Summary
In Passmore v. Hinchey, Jerry Passmore, acting as trustee of the Passmore Family Trust, appealed from an order of the Searcy County, Arkansas, Circuit Court dismissing his lawsuit against Searcy County, Arkansas, Judge Hinchey, individually and officially, and other agents, servants, and employees.
Summary of this case from Smoke v. HooperOpinion
Jerry D. Patterson, Patterson Law Firm, P.A., Marshall, for appellant.

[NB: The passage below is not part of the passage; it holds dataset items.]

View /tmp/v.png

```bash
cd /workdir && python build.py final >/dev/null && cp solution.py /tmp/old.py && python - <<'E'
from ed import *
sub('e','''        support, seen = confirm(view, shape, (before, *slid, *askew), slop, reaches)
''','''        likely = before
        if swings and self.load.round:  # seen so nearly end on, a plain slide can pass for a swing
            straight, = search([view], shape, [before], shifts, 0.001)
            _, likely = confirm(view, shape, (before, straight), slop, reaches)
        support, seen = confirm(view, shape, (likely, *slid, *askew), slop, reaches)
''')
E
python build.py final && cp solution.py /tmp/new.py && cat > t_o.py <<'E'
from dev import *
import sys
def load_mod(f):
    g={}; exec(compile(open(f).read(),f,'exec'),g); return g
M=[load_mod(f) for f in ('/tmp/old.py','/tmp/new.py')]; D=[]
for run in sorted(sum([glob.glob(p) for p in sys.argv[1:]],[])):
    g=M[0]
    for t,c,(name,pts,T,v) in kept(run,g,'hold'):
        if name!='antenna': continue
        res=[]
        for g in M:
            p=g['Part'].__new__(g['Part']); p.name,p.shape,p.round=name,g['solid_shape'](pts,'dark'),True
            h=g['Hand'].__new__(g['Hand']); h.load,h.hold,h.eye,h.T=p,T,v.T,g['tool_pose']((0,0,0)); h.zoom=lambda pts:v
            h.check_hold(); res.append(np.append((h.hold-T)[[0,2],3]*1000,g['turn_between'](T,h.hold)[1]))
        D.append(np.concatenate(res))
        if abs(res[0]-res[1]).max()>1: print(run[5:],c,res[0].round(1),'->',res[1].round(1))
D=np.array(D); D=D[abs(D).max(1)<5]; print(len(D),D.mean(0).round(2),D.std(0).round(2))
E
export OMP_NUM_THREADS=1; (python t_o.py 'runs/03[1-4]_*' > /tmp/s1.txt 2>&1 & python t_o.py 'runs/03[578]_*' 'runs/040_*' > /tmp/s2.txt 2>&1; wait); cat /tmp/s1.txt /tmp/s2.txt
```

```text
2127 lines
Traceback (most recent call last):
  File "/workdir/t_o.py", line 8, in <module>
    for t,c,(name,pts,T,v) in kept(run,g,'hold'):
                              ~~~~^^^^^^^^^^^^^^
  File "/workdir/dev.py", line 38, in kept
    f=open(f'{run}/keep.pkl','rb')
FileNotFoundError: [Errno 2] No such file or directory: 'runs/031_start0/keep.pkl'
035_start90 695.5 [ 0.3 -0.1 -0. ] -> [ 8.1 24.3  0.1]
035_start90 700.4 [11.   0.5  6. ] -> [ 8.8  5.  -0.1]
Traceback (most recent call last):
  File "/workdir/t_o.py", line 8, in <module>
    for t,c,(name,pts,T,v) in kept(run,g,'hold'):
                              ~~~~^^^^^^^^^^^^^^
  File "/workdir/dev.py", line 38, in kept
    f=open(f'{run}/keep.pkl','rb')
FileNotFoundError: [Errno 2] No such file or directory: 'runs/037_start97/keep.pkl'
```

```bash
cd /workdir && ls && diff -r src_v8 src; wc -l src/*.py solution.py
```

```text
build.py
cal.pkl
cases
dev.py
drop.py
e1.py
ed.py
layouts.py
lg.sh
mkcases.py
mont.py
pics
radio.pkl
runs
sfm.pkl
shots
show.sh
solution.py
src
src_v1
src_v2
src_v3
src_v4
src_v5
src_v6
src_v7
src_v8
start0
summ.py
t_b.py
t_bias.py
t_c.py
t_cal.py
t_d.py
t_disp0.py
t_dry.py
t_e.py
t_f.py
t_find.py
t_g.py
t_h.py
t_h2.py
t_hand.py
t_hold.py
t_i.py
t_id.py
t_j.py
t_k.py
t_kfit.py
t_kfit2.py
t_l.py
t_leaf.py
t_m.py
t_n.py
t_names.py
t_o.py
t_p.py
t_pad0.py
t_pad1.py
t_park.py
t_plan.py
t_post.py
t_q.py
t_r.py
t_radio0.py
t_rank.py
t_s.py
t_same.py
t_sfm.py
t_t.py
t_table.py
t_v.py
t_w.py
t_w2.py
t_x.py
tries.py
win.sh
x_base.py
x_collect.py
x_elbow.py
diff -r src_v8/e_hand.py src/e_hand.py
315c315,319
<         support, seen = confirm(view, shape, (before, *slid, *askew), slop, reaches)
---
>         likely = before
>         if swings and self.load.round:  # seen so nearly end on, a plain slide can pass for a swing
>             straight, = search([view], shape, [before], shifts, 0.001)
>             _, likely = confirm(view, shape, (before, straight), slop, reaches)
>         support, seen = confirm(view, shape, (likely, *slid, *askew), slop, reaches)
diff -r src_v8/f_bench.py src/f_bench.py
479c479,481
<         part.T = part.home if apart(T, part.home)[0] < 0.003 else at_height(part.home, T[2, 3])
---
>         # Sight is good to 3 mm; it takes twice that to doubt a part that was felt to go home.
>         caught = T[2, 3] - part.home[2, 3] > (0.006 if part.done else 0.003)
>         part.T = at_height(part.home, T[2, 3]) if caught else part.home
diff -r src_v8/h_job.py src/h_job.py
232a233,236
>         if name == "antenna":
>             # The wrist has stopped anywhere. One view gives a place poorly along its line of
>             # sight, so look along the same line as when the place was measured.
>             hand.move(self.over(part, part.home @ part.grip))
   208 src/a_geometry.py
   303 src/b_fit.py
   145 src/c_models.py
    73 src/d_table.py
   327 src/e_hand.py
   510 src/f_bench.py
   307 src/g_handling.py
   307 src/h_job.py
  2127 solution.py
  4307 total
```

Steven B. Davis, Harrison, for appellees.
RITA W. GRUBER, Judge.
Appellant Jerry Passmore, as trustee of the Jerry and Gail Passmore Family Trust, appeals from an order of the Searcy County Circuit Court dismissing its lawsuit against appellees, Johnny Hinchey, individually and in his official capacity as county judge, and Mr. Hinchey's agents, servants, and employees. Appellant acquired title to property in March 2006 across which lay a roadway connecting U.S. Highway 65 to Cove Creek Road. Appellant alleged in its complaint that appellees had been driving trucks and other vehicles on the private road without permission. Appellant sought an injunction against appellees to end appellees' trespassing; fair rental value for use of the roadway; and punitive damages against Mr. Hinchey, individually. Appellees filed a motion to dismiss, which the circuit court granted. We reverse the court's order and remand the case.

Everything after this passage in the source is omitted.